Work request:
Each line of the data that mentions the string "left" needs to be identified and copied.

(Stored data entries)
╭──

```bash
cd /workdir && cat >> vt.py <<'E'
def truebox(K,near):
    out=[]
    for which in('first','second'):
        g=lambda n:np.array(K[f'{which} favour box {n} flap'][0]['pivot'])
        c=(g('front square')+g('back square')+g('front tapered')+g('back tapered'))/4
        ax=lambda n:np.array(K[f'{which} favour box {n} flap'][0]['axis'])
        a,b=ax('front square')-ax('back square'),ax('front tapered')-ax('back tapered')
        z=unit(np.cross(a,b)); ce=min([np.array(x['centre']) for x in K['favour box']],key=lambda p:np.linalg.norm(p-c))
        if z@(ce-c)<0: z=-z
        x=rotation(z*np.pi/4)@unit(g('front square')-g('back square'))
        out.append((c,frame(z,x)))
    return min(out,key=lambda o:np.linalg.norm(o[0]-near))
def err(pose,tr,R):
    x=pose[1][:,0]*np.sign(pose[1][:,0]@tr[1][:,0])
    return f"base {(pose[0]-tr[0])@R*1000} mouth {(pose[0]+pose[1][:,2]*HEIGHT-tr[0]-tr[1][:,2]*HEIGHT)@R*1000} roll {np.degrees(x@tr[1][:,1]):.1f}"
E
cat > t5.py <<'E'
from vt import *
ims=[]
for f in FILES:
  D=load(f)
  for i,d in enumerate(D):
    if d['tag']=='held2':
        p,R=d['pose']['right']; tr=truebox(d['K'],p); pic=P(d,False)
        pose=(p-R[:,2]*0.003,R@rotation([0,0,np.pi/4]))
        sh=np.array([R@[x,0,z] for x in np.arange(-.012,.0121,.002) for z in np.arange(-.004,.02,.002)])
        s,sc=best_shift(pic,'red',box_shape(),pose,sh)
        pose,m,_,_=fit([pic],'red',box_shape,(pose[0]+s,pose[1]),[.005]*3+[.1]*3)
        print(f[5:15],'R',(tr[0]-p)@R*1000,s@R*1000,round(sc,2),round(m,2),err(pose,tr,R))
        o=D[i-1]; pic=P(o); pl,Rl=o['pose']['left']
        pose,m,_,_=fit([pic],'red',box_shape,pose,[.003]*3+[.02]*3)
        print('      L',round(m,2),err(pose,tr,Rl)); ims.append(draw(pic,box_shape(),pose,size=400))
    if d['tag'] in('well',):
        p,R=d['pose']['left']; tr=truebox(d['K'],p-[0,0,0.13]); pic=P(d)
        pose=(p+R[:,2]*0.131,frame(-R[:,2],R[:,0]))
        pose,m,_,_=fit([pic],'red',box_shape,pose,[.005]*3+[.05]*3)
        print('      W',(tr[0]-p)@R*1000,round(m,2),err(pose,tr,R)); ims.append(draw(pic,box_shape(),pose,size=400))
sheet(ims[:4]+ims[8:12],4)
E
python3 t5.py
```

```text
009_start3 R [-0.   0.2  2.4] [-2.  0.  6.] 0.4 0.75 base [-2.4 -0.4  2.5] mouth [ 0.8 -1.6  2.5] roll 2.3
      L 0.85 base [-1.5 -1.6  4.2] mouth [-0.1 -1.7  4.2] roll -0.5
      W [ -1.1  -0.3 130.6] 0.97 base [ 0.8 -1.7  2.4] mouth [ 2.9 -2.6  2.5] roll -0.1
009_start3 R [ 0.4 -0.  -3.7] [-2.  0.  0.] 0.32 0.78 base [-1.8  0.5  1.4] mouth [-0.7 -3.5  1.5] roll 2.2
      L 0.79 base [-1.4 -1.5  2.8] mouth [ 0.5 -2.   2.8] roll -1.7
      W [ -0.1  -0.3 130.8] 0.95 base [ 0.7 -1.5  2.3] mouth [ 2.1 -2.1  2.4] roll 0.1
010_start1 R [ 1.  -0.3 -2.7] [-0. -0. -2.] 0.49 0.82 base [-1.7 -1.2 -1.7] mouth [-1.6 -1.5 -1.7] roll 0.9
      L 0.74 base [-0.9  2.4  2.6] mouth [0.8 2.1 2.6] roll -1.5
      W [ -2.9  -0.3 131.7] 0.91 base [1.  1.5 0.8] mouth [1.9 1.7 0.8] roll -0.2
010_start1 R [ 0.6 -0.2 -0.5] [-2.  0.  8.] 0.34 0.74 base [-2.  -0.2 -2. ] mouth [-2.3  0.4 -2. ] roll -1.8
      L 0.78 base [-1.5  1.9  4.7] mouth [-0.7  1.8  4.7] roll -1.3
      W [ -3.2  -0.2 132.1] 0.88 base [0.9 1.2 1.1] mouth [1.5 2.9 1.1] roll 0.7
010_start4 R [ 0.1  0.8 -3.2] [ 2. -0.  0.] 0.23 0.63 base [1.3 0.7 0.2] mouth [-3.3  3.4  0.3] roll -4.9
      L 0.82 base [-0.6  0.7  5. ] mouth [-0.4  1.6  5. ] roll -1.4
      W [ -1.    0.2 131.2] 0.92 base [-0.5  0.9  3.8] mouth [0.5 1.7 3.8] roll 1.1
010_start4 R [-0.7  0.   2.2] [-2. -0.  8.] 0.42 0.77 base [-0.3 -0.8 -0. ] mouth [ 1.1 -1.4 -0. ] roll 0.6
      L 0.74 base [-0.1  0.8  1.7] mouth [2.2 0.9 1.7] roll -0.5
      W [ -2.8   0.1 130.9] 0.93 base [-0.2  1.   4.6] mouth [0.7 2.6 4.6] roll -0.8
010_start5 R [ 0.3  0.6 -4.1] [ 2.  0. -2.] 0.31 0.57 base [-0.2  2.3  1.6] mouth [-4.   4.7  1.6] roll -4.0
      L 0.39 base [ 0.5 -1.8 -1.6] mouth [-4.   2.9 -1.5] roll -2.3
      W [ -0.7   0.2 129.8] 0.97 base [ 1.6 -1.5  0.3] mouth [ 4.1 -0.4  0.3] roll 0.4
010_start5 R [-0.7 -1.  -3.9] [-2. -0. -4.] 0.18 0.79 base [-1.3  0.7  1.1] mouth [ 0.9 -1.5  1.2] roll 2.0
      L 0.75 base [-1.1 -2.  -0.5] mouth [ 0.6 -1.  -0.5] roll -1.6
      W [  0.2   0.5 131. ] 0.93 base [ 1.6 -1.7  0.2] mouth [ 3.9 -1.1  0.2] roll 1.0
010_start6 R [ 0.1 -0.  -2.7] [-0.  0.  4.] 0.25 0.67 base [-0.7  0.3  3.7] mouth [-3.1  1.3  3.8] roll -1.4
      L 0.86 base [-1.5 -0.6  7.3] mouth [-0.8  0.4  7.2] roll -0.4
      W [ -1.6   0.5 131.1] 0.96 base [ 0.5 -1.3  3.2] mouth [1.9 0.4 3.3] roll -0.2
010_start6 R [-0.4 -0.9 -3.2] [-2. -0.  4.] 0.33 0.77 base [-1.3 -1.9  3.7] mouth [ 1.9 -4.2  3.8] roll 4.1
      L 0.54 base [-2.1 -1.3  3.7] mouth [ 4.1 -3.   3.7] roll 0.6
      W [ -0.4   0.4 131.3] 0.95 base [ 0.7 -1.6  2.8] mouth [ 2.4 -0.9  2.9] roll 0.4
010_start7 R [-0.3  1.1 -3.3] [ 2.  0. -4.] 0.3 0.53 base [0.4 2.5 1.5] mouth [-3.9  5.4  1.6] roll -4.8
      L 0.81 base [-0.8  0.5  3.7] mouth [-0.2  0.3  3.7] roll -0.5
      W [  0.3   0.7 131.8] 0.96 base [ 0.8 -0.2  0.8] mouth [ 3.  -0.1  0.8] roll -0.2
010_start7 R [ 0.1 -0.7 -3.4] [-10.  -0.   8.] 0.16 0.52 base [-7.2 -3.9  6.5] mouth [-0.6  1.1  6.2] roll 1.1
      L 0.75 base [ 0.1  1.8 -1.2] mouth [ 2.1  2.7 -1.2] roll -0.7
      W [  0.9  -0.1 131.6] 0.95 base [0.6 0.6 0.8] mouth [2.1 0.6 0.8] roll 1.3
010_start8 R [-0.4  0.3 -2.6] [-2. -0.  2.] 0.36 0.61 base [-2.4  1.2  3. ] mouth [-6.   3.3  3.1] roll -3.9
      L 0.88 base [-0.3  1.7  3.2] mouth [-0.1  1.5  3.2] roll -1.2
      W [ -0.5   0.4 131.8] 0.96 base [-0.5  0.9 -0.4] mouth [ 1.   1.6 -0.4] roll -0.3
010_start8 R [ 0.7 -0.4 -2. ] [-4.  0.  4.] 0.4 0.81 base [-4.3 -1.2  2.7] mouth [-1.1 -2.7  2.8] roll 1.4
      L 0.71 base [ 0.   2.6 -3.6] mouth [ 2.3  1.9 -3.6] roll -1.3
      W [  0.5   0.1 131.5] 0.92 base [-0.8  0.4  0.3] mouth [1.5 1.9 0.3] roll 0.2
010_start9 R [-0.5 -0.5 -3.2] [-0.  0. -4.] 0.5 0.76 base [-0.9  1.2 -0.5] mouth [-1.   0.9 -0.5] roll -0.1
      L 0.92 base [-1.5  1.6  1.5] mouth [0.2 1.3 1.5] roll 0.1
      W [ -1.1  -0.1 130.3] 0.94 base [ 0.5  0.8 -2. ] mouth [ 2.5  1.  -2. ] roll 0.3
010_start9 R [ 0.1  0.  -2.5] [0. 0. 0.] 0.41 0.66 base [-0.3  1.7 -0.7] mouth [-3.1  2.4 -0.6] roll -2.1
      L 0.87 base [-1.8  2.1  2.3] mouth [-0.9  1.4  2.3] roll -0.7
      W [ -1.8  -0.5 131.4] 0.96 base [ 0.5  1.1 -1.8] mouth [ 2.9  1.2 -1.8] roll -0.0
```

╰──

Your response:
        o=D[i-1]; pic=P(o); pl,Rl=o['pose']['left']
        p,R=d['pose']['left']; tr=truebox(d['K'],p-[0,0,0.13]); pic=P(d)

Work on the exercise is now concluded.